Demand Forecasting is one of the three components of an organization’s demand planning, being the other two planning and management. Forecasting concerns the expect demand given a plan of action.
Which means, making a prediction on the size of demand expected given a marketing and business plan.
Forecasting is composed by three levels:
- Strategic Forecasts: capacity planning, investment strategies.
- Tactical Forecasts: sales plans, short-term budgets, inventory planning.
- Operation Forecasts: production, transportation, and inventory replenishment.
Each of these levels have a particular timing. The strategic is developed trough years, tactical takes weeks or months and operation only takes hours or days.
Demand Forecasting Methods
We can divide forecasting methods into subjective, usually used by marketing and sales, and objective, used by production and inventory planners. On subjective there are judgmental and experimental, and objective causal and time series.
Judgmental refers to sales force surveys, or opinions by experts that deal with those scenarios. The basic premise here is that someone knows the truth. Experimental refers to sampling local and extrapolating. For example, focus groups or marketing tests.
On the objective side, casual means that there is a underlying relationship ou reason that can be perceived. Time series, on the other hand, relates to historical patterns in demand.
All these methods have their uses and functions. You need to evaluate each scenario to identify which one is the best for your purpose. But regardless of the chosen method, you need to secure the quality of your forecast.
To make sure your forecast is optimized, there are two key concepts to pay attention. Bias, which means a tendency to over or under predict and accuracy, or the closeness to the real value of observations.
A good habit is combining more than one method, because none of them can capture both dimensions. So, if you can utilize more than one, you will be more secure that your data is not biased and have a good accuracy.
Key aspects of Demand Forecasting
Whenever you need to use forecasting models, you must keep in mind that forecasts will never be perfect. Which means that you shouldn’t rely only on points of forecasts.
You can incorporate ranges and track past errors so you can perceive drifts and changes in your demand. With past errors you have a better perception on how close your forecast can be.
Another thing you must consider is the time horizon of your prediction. Shorter forecasts are more accurate than longer. That happens because it’s easier to predict events that happen closer to us.
A good idea is trying to postpone the forecast to a closer date. That results in better understanding and more accurate data.
Demand Forecasting techniques
There are a lot of techniques to make demand forecast, we will talk about the most used ones.
Time Series Analysis
It’s a very popular technique, especially for mid-range forecasts. As it makes predictions based on historical demand, it needs a lot of data and records. We can cite three major models:
- Cumulative: Every data is included. The result is calm, and changes are slow. But is a very stable model.

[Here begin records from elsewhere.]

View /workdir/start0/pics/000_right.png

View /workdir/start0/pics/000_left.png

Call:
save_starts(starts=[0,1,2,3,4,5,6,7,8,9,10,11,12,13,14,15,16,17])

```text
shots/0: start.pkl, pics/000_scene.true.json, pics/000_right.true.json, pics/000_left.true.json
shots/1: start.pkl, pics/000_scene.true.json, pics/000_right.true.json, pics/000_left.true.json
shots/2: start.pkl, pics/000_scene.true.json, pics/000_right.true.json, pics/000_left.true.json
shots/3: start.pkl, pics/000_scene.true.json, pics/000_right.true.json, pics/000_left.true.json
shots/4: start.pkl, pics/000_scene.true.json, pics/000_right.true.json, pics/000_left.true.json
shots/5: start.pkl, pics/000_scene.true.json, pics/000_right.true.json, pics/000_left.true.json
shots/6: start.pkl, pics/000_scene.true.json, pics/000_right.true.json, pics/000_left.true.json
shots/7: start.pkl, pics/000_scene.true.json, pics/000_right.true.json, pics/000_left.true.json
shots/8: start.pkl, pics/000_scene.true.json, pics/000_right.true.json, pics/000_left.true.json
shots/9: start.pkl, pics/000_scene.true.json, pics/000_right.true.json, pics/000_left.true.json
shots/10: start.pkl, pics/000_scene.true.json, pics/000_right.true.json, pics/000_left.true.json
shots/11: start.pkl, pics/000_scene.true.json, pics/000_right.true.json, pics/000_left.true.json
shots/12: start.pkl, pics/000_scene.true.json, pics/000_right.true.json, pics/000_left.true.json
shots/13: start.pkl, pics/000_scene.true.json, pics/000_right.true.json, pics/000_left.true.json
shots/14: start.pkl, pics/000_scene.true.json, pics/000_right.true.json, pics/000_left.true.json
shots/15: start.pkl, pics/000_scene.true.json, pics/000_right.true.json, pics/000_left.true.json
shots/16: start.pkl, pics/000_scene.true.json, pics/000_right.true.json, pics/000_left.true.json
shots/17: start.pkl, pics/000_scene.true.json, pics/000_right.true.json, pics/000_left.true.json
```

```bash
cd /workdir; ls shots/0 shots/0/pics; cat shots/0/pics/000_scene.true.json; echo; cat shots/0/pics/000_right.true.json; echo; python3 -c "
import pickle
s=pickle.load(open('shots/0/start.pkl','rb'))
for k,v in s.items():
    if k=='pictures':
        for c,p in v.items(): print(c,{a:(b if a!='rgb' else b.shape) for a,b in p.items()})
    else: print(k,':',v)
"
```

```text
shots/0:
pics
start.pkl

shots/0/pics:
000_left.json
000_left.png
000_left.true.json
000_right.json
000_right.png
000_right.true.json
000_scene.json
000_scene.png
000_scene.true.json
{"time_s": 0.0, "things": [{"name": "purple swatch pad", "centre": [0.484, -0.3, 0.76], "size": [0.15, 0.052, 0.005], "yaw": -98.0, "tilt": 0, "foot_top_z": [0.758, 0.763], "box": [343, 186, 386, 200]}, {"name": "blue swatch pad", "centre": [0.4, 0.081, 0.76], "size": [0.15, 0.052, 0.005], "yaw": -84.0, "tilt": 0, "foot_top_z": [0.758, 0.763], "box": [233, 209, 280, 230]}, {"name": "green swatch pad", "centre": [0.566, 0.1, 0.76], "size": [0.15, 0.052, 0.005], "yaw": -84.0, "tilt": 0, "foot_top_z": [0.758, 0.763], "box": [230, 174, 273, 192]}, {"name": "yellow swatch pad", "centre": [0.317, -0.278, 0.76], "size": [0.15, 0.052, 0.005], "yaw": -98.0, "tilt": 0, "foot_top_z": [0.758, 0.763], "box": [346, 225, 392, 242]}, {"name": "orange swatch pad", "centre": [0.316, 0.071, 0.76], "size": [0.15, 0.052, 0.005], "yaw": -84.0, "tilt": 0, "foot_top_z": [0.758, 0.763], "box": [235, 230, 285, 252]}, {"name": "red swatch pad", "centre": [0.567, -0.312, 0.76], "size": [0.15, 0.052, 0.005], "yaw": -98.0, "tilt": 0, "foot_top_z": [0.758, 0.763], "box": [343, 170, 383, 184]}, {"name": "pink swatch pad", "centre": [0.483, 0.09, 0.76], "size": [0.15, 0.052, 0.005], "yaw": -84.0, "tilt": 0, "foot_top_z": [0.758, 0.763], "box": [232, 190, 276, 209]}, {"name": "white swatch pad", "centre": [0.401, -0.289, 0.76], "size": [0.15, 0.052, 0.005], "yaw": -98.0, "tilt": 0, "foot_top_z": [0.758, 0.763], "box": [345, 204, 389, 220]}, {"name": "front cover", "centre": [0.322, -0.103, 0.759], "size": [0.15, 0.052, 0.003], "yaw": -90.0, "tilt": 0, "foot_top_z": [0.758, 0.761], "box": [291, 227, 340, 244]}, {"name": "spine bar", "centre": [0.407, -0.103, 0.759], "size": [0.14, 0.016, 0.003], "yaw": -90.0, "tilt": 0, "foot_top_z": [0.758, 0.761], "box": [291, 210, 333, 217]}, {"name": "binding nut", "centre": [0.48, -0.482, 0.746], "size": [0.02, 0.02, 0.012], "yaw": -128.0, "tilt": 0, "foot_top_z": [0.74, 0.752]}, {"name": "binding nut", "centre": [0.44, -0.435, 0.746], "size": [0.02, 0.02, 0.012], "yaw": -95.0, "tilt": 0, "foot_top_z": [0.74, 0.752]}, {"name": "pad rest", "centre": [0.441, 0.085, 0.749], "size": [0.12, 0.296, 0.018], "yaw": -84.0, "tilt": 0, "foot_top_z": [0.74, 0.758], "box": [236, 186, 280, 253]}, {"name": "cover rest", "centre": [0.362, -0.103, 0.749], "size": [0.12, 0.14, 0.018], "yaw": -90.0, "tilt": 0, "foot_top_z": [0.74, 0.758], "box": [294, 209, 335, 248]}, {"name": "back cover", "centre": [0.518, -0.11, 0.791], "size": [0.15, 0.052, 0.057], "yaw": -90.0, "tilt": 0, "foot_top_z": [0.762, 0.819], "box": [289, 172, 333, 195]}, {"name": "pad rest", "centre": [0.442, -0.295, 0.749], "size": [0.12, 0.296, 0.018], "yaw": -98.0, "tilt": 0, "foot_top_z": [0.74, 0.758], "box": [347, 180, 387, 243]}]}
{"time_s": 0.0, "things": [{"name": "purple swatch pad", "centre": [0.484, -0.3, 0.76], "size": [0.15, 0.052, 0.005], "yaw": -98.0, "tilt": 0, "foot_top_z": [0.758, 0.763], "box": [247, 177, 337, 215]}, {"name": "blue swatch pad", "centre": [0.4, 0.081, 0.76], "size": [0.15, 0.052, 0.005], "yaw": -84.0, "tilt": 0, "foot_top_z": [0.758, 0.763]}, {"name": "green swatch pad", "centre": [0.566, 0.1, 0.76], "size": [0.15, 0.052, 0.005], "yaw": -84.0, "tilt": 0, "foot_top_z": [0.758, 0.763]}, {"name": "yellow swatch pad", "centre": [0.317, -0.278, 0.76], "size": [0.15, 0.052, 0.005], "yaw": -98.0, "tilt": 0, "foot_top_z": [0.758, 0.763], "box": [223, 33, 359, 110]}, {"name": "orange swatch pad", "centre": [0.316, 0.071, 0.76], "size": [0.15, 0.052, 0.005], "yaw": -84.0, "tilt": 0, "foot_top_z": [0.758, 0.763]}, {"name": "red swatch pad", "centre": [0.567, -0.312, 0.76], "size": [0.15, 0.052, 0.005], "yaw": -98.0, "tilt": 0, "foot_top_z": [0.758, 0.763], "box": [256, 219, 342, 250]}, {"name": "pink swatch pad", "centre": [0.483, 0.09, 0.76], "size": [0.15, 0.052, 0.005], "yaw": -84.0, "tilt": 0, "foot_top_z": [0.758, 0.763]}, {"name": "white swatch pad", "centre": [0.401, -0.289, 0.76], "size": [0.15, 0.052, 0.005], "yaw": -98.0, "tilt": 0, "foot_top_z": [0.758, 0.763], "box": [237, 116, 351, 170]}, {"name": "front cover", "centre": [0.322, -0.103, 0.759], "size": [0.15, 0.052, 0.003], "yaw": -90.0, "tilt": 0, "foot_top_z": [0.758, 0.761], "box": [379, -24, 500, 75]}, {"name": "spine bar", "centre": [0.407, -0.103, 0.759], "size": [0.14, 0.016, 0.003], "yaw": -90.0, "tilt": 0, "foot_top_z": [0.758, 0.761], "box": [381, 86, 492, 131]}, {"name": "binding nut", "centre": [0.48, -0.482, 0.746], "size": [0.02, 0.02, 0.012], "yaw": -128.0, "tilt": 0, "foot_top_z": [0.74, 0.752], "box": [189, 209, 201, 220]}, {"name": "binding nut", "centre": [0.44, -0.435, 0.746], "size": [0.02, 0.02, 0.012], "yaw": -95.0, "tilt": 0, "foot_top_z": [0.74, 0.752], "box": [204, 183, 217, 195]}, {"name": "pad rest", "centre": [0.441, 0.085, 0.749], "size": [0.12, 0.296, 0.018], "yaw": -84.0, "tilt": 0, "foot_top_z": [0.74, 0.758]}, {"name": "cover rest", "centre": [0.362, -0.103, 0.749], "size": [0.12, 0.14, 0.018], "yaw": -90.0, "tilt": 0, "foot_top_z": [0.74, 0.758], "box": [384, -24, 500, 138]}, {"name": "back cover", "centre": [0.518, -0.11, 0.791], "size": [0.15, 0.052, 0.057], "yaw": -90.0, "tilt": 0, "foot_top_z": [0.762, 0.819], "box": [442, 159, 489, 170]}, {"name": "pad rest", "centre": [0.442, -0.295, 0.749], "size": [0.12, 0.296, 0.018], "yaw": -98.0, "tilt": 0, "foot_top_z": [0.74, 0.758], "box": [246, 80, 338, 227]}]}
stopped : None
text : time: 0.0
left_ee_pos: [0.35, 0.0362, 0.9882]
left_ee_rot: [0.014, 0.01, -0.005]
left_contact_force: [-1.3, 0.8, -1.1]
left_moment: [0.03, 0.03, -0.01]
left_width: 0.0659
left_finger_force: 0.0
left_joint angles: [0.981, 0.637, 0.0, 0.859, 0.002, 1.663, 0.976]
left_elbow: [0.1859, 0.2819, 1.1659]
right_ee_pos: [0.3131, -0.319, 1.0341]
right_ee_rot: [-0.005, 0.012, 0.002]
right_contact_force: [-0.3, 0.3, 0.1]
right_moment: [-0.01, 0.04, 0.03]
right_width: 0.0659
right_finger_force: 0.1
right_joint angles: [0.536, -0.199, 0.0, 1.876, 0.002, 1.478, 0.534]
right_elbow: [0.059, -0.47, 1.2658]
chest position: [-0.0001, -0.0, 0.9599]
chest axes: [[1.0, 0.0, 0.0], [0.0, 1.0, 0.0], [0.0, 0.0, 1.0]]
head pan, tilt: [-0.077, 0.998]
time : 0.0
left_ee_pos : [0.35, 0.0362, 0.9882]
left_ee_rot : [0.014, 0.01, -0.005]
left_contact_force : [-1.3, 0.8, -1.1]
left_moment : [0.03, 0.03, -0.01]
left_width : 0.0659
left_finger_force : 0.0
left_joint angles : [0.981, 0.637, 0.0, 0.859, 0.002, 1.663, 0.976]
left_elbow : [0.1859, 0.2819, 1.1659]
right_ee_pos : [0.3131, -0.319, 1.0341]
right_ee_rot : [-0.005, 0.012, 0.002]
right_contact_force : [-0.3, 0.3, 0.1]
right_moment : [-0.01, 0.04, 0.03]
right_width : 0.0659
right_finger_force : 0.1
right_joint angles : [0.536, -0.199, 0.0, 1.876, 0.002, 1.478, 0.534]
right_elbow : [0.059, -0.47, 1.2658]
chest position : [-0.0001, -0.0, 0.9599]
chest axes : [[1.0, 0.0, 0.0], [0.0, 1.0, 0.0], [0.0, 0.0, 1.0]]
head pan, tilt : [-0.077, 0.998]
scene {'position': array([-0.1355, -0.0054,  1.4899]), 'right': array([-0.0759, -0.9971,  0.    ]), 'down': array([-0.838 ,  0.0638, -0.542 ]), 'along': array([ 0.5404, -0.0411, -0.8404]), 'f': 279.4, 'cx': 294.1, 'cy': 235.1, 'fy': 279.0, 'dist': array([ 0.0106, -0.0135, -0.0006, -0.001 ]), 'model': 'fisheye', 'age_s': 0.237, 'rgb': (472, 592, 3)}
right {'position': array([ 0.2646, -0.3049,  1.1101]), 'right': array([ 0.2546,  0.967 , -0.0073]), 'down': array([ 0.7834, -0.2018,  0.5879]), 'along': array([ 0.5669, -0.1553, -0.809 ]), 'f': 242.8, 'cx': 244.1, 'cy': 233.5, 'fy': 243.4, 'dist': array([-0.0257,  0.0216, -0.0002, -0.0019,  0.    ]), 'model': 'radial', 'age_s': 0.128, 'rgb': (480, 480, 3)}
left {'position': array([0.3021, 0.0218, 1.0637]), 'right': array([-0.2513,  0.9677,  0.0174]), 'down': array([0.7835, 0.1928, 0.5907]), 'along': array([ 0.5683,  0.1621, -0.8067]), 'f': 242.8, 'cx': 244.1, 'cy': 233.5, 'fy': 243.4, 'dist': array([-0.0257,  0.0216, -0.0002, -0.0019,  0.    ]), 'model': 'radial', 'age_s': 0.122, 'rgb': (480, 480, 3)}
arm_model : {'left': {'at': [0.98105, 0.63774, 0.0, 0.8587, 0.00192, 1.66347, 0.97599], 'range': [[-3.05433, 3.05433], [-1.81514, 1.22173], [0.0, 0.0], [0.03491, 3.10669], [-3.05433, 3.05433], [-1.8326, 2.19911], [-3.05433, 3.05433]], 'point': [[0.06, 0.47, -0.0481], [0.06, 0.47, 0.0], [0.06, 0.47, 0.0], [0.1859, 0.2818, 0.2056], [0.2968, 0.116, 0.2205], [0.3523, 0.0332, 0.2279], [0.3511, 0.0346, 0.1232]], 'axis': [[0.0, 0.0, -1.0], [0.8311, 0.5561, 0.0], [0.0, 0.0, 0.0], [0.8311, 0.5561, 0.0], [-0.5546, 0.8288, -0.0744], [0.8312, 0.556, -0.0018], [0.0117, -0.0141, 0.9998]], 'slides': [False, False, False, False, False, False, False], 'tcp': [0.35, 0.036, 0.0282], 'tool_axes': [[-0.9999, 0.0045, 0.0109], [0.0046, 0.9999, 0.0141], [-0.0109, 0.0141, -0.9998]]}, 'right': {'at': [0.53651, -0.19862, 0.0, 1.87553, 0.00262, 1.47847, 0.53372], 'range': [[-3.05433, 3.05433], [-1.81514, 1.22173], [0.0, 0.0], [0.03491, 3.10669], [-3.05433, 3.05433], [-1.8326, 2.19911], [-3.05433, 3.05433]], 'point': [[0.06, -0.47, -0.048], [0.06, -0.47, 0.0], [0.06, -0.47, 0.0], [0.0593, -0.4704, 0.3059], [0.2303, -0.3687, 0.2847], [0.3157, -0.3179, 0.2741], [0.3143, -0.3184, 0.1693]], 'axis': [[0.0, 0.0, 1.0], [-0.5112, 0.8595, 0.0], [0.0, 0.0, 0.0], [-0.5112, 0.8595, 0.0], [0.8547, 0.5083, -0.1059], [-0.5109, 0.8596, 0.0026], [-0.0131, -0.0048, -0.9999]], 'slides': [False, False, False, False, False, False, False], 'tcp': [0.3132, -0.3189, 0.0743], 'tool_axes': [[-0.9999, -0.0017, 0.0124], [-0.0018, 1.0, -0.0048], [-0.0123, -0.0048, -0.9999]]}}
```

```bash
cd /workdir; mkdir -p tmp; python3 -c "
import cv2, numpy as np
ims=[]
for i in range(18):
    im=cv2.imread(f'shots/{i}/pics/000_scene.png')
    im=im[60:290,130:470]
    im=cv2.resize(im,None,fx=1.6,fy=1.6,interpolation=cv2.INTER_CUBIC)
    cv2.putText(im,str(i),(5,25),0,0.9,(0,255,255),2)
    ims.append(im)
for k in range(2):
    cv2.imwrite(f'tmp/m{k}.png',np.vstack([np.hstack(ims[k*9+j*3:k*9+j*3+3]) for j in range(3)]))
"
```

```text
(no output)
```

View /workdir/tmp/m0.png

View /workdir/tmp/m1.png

- Naïve: Only the latest data matter. The result is a nervous and volatile forecast. This makes the model very responsive.
- Moving Average: The data included is selected. This is a middle ground between the two other models.
This model will treat data differently depending on its age. The basic idea of the model is that data lose value over time, then you need to weight more newer observations than old ones.
To determine the value of data, the model uses the alpha factor. It will set a weight from newest information to oldest. Then, the alpha indicates:
- If alpha is bigger than one, the forecast is nervous and volatiles.
- If alpha is bigger than zero, the forecast is calm and stable.
There are a lot of products and forecasting techniques and they differ from one to another. You need to evaluate your demand to find the best suited one, keeping in mind that a good forecast should not be biased and have a good accuracy.
As we said, to do this the best way is to combine more than one model. Most models need history to rely on. If your demand doesn’t have historical data, you can search for similar products and try to establish a strategy based on that.
So, in sum, demand forecasting is part of demand planning and management process. Range forecasts are more precise than point ones, aggregated have more accuracy and less biased and finally, short time horizons are better than long ones.